AGI Home | About AGIContact UsSearch 

Subcommittee on Energy and Water Development FY 2009 Appropriations

Written Testimony Submitted by
Linda Rowan, Director of Government Affairs
American Geological Institute
to the U.S. House of Representatives
Subcommittee on Energy and Water Development Appropriations
March 19, 2008

To the Chairman and Members of the Subcommittee:

Thank you for this opportunity to provide the American Geological Institute's perspective on fiscal year (FY) 2009 appropriations for geoscience programs within the Subcommittee's jurisdiction. The President's budget request for Department of Energy (DOE) research programs provides no funding for oil and gas research and development (R&D), eliminates mandated direct spending of $50 million for unconventional onshore and ultra deep water offshore natural gas R&D, includes a decimating cut to hydropower R&D and does not fulfill some of the geothermal and carbon sequestration R&D funding authorized in the Energy Independence and Security Act of 2007.

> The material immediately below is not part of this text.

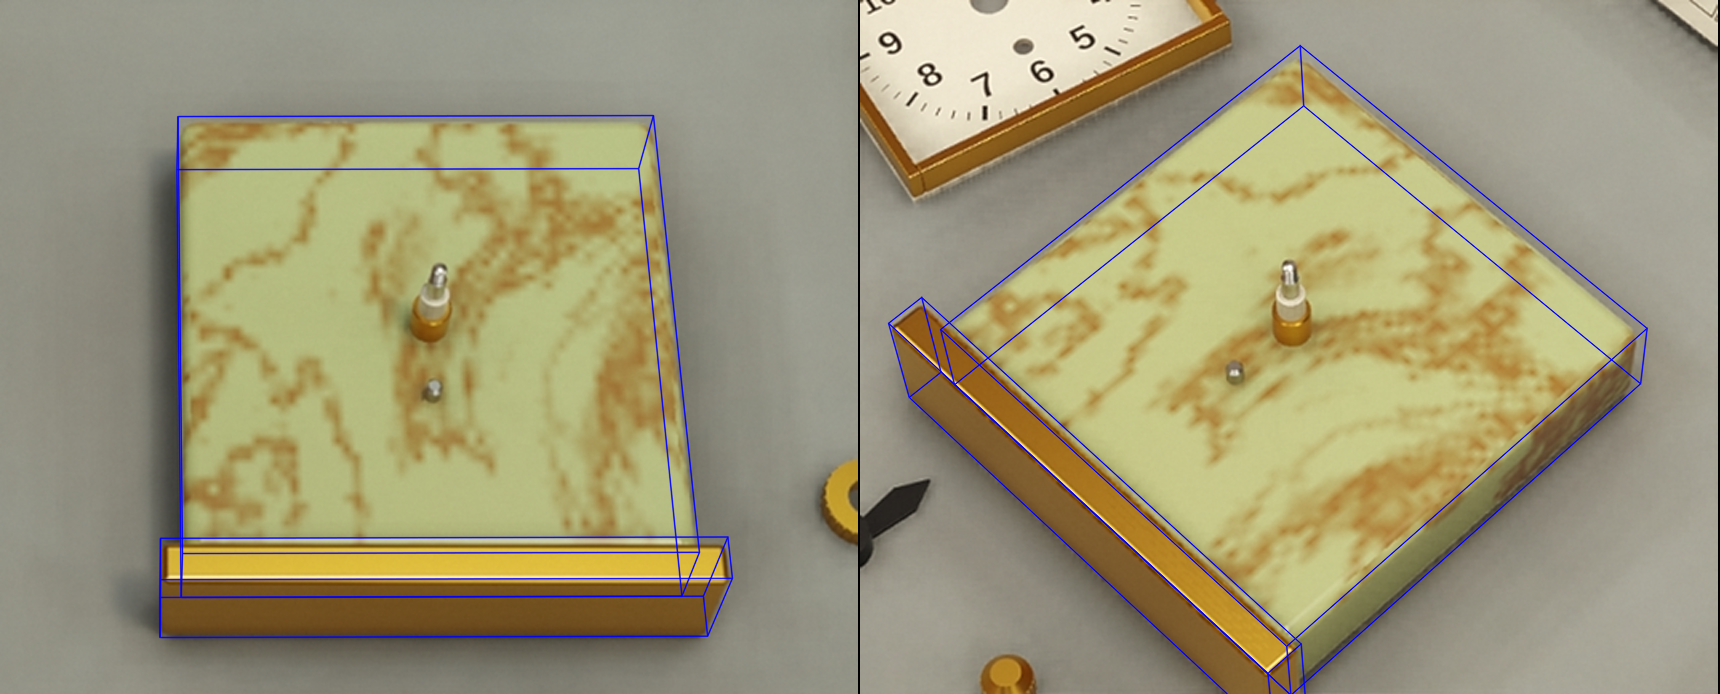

Given the interest of the Administration and Congress to reduce the nation’s foreign oil dependence, reduce prices on fossil fuels and mitigate carbon emissions from fossil fuels, it seems like an inopportune time to eliminate or under fund programs that could help with these objectives. We hope that Congress will support wise investments for all energy resource programs and carbon sequestration R&D.  AGI applauds the requested 18 percent increase for the largest supporter of physical science research in the U.S., DOE’s Office of Science, and encourages the Subcommittee’s full support for this increase.  We applaud the request of $30 million for geothermal R&D and an increase of about $35 million for carbon sequestration R&D, both of which partially fulfill the Energy Act of 2007. We ask for the Subcommittee’s continued support for oil and gas, unconventional natural gas, geothermal, hydropower and carbon sequestration R&D so the nation can develop a diverse portfolio of energy resources while enhancing carbon mitigation strategies to secure clean, affordable and secure energy supplies for now and the future.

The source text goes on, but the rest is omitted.